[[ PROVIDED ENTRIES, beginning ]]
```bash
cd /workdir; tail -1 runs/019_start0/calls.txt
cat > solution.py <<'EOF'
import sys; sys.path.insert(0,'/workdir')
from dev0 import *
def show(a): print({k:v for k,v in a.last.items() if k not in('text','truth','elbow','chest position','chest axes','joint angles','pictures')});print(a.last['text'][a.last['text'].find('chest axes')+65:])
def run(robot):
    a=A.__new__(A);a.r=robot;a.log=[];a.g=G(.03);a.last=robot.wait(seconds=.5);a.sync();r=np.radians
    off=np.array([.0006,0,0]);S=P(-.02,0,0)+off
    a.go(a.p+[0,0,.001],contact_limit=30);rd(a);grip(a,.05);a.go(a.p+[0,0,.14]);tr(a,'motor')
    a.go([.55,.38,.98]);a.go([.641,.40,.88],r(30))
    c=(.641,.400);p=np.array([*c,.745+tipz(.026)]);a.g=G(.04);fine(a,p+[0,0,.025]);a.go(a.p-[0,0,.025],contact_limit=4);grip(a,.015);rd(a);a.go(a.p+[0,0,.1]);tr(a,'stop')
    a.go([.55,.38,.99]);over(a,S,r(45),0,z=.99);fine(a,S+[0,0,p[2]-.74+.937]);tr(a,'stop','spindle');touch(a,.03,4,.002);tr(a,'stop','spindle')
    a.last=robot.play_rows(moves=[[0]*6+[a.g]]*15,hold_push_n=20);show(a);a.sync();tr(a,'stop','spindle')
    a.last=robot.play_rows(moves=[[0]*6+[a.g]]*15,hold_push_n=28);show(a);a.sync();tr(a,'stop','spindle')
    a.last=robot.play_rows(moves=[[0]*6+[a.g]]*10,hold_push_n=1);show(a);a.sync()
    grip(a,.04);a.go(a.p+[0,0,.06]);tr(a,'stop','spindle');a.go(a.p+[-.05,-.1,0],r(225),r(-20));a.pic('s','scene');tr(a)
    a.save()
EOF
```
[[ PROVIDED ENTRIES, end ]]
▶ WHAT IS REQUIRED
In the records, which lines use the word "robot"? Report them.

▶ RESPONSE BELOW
def run(robot):
    a=A.__new__(A);a.r=robot;a.log=[];a.g=G(.03);a.last=robot.wait(seconds=.5);a.sync();r=np.radians
    a.last=robot.play_rows(moves=[[0]*6+[a.g]]*15,hold_push_n=20);show(a);a.sync();tr(a,'stop','spindle')
    a.last=robot.play_rows(moves=[[0]*6+[a.g]]*15,hold_push_n=28);show(a);a.sync();tr(a,'stop','spindle')
    a.last=robot.play_rows(moves=[[0]*6+[a.g]]*10,hold_push_n=1);show(a);a.sync()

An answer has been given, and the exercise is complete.